For a long time I wouldnt show any vulnerability … it made it harder to connect with people. Everyone is vulnerable . And when you exchange stories about it you build trust.
If PG is pretty hot and doesnt show any vulnerability at all, I suspect she misses the boat with many guys. Basically cases where shes like "Why did that hot guy not call me? Or lose interest in me and stop pursuing?". Its almost like by NOT putting any vulnerability there she is effectively putting up REAL disqualifiers. Basically the "that person is awesome, but probably wouldnt be interested in me" effect from the guys perspective.
Aldonza,
Yes. You'll get someone who forgives you for getting it wrong when you forgive yourself for getting it wrong. That's the secret — as within, so without.
Michael,
No, I think you're mixing up PG and Czech Girl. They're both hot but very different looks and vibes.
lol, Doug. hahaha.
look, yes I am a genuinely beautiful sexually confident woman. I'm also a Goddess in Fishnets.
but somehow those words don't quite capture the oomph I was going for in the post.
This is a great example though. I can take you feedback as "criticism" and believe I made a "mistake" and get down on myself for it, thus dropping my vibration of attraction through the floor.
Or I can appreciate the feedback, ponder whether there are words that would have captured my meaning better, and embrace that I love expressing all sides of myself. I am a feminine, sexy, lovably imperfect woman first, and I'm also not afraid to play in the mud with the boys. I like that about myself.
Now when I keep that perspective, I feel all heated up inside and goddessy glowing… :-)

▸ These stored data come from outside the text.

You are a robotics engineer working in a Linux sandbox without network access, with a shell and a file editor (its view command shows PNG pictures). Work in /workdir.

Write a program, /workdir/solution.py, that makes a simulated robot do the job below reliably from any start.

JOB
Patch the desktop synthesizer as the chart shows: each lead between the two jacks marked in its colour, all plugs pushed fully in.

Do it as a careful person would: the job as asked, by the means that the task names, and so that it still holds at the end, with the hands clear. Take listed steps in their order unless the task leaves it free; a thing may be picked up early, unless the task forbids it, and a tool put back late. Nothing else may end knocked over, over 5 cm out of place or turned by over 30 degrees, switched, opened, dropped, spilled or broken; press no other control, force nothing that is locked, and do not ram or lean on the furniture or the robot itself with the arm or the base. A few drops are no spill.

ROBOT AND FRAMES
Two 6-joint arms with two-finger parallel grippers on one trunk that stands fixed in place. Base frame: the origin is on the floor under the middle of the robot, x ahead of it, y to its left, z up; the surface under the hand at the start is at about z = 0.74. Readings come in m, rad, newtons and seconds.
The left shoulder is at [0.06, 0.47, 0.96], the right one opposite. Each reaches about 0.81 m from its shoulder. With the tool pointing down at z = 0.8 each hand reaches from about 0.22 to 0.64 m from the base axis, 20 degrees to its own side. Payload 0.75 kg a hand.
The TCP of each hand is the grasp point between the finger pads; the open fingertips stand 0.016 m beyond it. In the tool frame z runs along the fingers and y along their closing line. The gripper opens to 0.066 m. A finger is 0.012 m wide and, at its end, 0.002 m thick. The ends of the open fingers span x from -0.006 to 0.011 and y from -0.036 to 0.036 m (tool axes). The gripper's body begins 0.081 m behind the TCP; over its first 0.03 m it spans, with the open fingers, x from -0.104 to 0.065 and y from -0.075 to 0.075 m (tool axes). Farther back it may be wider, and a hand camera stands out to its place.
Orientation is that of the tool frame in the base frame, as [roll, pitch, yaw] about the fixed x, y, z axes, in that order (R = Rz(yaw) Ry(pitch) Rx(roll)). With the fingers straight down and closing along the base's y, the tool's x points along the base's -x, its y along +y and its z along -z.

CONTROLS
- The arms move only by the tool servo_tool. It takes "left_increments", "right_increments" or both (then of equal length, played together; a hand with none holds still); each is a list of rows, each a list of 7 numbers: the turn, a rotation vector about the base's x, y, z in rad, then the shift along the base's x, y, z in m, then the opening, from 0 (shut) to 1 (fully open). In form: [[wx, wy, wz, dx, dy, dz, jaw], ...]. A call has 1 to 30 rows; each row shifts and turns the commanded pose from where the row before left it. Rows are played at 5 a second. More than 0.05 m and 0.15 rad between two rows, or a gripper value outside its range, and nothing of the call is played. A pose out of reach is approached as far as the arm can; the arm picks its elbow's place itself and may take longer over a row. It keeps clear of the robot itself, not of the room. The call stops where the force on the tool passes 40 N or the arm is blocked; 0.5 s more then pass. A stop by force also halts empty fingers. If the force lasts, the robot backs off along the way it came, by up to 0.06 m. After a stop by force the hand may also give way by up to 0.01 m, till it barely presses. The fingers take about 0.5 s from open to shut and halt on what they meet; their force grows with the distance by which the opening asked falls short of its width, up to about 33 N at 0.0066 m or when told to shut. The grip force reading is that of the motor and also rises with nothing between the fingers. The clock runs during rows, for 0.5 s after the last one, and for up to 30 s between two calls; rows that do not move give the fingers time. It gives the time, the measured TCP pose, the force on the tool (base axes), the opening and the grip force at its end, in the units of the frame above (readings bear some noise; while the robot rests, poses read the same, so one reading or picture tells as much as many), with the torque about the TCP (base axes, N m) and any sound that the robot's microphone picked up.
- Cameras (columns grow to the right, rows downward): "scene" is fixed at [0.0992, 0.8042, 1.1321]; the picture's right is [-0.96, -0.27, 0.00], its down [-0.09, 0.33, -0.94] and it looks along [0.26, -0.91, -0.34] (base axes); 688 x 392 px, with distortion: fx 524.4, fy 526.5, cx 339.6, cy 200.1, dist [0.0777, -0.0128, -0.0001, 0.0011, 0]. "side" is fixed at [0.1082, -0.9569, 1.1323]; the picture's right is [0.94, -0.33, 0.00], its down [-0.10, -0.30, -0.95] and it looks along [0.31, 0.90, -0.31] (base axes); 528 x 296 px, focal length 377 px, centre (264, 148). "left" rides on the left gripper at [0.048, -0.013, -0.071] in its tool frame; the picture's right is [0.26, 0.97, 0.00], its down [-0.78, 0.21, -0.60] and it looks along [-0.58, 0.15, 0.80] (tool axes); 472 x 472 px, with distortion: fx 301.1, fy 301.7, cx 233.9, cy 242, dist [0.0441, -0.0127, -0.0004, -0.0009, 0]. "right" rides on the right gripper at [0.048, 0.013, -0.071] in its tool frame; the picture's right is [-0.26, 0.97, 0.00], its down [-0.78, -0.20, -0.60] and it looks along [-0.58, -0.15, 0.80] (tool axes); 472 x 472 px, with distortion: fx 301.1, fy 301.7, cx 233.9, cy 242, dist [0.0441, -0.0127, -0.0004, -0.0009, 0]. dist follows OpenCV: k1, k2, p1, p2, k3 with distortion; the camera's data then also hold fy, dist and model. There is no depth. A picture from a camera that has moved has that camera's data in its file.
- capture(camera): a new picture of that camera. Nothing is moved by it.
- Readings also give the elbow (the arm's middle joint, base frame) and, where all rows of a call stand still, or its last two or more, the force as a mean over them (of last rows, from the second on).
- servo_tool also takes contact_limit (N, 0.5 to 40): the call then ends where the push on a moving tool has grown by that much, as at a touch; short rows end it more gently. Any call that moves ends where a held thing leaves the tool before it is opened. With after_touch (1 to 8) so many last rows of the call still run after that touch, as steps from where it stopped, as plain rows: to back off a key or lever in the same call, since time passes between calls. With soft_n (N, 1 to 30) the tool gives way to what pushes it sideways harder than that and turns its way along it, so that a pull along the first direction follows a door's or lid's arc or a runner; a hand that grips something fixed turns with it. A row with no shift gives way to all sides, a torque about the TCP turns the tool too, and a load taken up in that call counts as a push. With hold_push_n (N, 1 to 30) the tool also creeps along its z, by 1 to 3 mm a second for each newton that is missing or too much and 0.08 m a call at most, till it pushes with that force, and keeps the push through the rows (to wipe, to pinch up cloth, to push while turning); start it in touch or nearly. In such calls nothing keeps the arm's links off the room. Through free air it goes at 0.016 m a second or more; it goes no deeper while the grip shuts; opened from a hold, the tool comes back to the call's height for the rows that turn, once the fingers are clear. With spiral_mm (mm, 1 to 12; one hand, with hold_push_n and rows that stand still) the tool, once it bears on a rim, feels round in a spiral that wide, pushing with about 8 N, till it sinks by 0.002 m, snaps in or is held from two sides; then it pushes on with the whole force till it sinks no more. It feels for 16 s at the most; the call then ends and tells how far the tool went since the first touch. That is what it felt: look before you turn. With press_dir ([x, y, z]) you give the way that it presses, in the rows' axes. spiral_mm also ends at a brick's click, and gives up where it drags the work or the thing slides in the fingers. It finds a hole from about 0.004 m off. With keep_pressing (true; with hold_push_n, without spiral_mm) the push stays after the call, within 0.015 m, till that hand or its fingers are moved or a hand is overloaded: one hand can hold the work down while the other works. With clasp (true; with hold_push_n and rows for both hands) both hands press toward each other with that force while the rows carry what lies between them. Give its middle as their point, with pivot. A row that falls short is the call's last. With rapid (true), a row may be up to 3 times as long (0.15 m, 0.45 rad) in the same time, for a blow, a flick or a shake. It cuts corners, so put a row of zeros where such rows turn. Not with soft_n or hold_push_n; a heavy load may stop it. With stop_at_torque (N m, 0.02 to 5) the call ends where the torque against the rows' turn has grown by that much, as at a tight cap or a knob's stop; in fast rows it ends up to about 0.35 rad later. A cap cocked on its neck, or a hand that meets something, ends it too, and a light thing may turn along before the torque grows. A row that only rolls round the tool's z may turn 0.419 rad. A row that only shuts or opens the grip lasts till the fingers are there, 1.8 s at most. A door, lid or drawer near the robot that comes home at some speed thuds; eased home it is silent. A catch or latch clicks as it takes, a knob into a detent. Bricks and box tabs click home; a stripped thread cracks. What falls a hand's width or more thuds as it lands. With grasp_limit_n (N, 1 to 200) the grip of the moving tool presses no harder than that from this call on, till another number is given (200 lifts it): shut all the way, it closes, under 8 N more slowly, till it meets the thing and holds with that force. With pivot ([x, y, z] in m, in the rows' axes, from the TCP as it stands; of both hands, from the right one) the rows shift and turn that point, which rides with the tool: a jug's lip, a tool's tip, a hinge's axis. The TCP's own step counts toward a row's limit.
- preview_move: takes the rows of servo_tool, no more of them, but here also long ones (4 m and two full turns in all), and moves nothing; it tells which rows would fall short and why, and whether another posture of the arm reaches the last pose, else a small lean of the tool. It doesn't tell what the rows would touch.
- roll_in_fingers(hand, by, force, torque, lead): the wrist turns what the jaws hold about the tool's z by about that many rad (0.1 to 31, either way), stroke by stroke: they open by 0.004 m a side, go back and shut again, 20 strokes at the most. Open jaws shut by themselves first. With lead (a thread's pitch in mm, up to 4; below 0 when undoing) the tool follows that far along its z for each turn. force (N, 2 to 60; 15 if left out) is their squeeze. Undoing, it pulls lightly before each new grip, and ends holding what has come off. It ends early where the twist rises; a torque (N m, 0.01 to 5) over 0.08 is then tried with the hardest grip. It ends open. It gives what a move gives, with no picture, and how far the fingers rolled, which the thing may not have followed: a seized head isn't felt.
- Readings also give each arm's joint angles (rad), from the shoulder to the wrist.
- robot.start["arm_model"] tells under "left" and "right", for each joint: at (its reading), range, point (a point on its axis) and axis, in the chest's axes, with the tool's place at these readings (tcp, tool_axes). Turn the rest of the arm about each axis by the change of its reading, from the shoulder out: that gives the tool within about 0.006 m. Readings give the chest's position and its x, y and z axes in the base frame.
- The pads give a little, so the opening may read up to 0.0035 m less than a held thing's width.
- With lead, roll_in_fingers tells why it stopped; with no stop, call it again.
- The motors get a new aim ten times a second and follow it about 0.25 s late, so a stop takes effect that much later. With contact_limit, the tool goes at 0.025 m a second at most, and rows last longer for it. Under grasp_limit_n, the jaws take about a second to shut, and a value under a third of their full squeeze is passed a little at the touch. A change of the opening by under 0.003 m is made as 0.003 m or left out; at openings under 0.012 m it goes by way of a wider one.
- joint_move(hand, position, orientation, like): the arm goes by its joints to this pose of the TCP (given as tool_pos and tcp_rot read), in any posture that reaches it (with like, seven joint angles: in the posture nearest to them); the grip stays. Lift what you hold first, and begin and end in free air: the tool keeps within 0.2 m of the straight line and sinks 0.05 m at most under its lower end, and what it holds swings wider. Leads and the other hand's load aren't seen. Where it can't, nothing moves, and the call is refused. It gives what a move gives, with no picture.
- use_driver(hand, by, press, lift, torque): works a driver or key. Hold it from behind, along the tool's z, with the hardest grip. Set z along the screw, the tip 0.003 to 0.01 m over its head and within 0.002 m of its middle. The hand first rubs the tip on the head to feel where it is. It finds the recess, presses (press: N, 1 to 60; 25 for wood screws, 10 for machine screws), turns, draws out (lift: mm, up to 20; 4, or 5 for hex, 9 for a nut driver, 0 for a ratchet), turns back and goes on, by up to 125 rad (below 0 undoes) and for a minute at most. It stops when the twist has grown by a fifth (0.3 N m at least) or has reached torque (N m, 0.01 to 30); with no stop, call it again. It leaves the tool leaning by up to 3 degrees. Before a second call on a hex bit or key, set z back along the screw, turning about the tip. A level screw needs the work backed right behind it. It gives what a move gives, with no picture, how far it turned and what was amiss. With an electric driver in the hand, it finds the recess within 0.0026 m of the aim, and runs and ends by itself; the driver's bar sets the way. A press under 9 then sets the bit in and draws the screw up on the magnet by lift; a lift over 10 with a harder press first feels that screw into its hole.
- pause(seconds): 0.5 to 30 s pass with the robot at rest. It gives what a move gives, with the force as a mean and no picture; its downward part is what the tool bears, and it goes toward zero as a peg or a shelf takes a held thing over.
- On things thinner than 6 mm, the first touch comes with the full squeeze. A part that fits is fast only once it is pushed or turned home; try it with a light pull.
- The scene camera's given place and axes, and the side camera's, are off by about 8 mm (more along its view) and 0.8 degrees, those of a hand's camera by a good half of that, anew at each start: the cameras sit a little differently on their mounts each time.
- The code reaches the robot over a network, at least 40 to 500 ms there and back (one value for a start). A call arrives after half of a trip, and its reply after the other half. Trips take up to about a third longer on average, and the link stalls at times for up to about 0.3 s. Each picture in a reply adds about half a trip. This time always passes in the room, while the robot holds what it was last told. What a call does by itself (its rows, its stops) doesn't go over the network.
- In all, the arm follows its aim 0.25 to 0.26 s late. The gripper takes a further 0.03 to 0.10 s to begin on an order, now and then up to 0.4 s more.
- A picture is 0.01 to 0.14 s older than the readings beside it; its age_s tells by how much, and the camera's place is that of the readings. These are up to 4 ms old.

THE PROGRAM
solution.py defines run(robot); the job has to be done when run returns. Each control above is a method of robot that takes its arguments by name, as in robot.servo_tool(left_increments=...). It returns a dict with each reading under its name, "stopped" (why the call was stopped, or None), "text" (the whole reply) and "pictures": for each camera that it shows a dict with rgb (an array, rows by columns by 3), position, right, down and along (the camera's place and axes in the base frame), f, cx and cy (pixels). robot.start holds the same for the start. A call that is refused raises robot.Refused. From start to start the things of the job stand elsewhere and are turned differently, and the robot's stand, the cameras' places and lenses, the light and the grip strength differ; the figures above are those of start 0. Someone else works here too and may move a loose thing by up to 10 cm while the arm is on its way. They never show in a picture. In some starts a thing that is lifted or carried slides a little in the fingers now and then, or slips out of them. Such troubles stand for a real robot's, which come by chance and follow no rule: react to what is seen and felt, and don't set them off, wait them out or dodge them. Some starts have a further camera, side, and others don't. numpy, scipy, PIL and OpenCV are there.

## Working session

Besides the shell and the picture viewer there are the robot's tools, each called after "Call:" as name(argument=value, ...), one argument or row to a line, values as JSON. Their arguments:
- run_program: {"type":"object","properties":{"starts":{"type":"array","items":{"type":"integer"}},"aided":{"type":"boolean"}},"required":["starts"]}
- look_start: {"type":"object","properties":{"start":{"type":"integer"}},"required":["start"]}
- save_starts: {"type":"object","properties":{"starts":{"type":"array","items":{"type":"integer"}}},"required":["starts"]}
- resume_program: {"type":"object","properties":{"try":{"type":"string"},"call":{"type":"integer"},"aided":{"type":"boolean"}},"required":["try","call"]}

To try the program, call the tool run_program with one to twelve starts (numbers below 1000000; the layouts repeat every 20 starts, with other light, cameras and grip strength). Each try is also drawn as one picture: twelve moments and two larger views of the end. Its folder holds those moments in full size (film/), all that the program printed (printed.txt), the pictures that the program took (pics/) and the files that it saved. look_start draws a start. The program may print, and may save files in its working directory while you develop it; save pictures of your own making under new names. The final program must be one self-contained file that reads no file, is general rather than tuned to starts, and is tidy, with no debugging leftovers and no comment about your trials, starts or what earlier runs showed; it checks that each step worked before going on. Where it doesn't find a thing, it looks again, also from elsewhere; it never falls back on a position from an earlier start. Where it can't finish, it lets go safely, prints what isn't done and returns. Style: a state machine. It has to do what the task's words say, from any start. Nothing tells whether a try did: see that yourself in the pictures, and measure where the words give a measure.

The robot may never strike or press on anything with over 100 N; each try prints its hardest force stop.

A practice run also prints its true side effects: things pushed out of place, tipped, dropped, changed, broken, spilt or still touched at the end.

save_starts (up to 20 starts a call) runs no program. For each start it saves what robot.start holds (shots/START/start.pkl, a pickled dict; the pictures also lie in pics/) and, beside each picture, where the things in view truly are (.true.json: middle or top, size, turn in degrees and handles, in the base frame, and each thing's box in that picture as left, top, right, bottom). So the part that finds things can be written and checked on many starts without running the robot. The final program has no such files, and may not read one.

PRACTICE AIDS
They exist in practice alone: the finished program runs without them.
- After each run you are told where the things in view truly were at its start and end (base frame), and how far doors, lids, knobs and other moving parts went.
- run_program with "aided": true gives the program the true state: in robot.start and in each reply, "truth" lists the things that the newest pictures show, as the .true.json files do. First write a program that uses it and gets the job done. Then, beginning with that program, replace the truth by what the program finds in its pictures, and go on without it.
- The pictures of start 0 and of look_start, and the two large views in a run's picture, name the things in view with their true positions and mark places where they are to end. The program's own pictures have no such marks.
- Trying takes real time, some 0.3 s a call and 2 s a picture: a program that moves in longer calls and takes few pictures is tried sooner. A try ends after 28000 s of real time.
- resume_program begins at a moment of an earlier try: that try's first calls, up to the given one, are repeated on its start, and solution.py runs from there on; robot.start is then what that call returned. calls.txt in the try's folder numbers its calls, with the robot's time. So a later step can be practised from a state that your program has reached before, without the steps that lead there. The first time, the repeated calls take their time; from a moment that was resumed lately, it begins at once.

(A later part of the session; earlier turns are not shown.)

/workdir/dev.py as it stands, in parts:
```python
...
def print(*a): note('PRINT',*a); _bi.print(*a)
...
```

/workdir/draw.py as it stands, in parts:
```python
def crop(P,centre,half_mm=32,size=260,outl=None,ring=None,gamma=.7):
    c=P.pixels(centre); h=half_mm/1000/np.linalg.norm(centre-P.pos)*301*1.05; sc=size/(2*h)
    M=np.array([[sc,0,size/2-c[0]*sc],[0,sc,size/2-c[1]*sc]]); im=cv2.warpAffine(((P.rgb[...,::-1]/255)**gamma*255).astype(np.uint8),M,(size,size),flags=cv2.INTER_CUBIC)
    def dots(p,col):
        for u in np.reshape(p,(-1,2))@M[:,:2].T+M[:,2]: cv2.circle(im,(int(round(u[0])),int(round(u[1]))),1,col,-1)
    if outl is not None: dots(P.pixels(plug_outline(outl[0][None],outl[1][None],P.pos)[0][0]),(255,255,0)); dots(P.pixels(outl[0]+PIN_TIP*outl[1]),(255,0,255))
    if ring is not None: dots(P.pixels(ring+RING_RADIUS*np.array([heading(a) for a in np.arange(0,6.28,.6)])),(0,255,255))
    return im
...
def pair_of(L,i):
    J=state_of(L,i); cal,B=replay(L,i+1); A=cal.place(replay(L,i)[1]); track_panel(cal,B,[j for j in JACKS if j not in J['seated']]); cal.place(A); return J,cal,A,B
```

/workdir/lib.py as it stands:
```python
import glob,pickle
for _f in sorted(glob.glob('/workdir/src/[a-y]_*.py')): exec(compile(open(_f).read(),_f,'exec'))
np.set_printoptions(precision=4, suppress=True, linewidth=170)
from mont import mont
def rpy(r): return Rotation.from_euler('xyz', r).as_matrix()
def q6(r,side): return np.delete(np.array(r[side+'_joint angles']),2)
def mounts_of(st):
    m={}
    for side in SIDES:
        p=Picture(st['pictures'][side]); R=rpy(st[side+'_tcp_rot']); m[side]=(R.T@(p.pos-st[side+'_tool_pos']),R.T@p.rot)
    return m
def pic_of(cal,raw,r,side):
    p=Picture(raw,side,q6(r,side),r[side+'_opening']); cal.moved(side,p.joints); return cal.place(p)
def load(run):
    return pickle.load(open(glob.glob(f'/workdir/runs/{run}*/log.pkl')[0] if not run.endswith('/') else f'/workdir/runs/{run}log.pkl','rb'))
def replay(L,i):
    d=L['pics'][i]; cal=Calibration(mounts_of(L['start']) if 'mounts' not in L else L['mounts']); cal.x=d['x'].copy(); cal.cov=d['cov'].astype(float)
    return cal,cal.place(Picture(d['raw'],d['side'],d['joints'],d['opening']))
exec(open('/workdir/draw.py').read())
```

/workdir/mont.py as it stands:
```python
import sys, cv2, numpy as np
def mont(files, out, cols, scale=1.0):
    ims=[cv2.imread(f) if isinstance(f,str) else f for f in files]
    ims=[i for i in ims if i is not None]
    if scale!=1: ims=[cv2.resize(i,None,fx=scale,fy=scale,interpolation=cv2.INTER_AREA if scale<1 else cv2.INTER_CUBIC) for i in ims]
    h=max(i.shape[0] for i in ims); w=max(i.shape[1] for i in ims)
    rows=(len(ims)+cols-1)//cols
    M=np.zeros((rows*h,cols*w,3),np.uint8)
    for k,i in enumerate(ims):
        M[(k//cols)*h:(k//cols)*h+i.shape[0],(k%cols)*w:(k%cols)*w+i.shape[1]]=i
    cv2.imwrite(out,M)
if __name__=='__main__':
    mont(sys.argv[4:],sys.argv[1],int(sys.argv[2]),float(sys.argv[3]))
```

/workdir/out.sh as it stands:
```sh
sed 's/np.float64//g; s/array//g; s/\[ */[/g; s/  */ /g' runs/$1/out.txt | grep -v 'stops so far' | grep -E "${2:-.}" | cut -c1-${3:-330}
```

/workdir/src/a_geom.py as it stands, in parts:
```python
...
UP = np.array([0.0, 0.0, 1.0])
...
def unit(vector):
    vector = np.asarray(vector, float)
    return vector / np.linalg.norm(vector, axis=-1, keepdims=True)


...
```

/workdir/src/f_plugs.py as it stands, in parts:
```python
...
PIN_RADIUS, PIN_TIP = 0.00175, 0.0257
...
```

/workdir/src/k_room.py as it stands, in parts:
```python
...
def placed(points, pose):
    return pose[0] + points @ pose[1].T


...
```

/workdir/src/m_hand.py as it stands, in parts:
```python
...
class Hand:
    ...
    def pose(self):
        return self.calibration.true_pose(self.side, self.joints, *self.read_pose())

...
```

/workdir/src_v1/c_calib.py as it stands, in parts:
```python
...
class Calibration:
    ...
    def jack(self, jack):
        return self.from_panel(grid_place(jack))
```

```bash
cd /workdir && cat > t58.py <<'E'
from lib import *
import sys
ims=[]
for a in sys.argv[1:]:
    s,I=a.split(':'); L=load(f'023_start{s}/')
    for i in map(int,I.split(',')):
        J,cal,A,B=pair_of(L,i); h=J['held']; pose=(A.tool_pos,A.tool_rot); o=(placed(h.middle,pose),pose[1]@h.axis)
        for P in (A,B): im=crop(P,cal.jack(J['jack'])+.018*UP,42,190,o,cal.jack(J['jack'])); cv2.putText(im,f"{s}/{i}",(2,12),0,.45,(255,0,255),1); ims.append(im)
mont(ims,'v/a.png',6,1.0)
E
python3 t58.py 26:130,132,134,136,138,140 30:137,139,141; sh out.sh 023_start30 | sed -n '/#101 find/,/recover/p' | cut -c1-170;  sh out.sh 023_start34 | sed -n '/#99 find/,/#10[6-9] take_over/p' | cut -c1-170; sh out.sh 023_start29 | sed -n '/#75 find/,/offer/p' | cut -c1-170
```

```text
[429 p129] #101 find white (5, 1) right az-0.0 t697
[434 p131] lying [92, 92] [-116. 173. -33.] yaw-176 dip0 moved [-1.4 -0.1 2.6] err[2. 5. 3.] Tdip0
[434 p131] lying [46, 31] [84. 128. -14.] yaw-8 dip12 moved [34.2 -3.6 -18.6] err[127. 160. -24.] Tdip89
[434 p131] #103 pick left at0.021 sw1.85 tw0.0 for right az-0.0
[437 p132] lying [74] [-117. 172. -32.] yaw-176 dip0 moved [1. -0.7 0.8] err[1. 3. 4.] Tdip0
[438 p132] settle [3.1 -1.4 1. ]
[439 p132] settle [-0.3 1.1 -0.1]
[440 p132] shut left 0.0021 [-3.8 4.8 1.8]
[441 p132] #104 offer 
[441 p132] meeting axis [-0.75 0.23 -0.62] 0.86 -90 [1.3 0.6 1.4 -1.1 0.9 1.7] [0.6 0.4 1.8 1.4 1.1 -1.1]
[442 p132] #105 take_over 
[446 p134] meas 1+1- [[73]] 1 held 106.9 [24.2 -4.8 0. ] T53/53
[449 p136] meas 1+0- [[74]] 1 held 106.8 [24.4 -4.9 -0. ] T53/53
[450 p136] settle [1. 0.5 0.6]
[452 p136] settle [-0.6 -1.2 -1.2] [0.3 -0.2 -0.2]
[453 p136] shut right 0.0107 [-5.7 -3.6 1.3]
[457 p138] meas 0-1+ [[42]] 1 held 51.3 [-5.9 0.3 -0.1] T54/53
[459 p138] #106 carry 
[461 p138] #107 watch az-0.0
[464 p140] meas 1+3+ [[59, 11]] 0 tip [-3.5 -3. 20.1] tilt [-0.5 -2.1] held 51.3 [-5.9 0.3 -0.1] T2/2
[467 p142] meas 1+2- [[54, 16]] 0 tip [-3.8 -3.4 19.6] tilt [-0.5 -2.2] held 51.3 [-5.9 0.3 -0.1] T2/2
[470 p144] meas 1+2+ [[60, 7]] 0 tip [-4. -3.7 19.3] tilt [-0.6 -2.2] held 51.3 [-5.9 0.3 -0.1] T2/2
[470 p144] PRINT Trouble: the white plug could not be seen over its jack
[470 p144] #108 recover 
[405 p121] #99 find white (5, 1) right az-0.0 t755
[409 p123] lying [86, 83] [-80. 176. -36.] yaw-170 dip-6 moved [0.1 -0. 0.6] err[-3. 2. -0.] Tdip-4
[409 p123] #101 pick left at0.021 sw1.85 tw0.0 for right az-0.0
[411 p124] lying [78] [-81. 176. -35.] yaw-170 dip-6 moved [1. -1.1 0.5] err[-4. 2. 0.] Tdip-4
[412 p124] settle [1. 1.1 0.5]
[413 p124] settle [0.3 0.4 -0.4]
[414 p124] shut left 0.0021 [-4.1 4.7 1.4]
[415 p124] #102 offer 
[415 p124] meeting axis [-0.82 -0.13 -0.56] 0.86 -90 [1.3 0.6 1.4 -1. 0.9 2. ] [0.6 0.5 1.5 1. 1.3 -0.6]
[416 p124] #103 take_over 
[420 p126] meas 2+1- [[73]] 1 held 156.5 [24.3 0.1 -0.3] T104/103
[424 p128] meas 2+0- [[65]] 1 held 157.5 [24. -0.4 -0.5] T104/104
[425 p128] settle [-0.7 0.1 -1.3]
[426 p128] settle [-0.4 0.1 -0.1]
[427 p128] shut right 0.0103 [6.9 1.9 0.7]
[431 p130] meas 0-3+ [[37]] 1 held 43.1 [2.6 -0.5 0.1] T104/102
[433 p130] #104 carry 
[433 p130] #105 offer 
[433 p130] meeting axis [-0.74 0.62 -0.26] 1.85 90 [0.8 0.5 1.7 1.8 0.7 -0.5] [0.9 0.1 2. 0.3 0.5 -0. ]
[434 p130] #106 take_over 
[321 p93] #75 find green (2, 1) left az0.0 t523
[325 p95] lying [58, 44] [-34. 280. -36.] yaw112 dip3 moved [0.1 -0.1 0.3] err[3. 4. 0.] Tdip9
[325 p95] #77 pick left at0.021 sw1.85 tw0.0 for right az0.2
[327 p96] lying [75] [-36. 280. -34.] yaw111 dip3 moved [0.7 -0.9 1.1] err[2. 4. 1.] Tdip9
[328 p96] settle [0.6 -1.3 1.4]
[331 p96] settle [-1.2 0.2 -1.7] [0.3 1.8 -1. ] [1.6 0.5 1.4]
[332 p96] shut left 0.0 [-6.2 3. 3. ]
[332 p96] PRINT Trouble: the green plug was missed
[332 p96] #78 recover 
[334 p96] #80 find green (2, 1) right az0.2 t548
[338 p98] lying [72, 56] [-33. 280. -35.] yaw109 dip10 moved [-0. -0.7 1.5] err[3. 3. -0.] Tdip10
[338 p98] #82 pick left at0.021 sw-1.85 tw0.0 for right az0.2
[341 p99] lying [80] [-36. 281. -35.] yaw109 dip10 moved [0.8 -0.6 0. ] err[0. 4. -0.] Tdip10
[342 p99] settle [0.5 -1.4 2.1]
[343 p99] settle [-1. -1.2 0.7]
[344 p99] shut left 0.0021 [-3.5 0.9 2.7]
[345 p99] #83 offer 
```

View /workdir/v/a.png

You are a woman, remember that. You can act like a man to protect yourself, but you will never find that one special guy until you're into your feminine self. You're not a sexy mother fucker…. you're a genuinely beautiful, sexually confident woman. A being much more intimidating. ;)
Amen sistah!
Yep. I fuck it up all the time. I've become a master at it. So, I could beat myself up about it, or I could stay in the now and keep trying. Maybe one of these times I'll get it right. Or maybe (more likely) I'll get someone who forgives me for getting it wrong.
PG is Eastern European, isn't she?
1 percent of what you read on Erika's Blog???!! My goodness, is that a neg?!
Live. Be. Love. Give. :p
I enjoy reading your honesty.
Only seen in 1% of what I read.
Player Girl said (by text):
"NICE! Game on :-p See u tmrw. Love it! Love you!"
How could anyone not love this girl?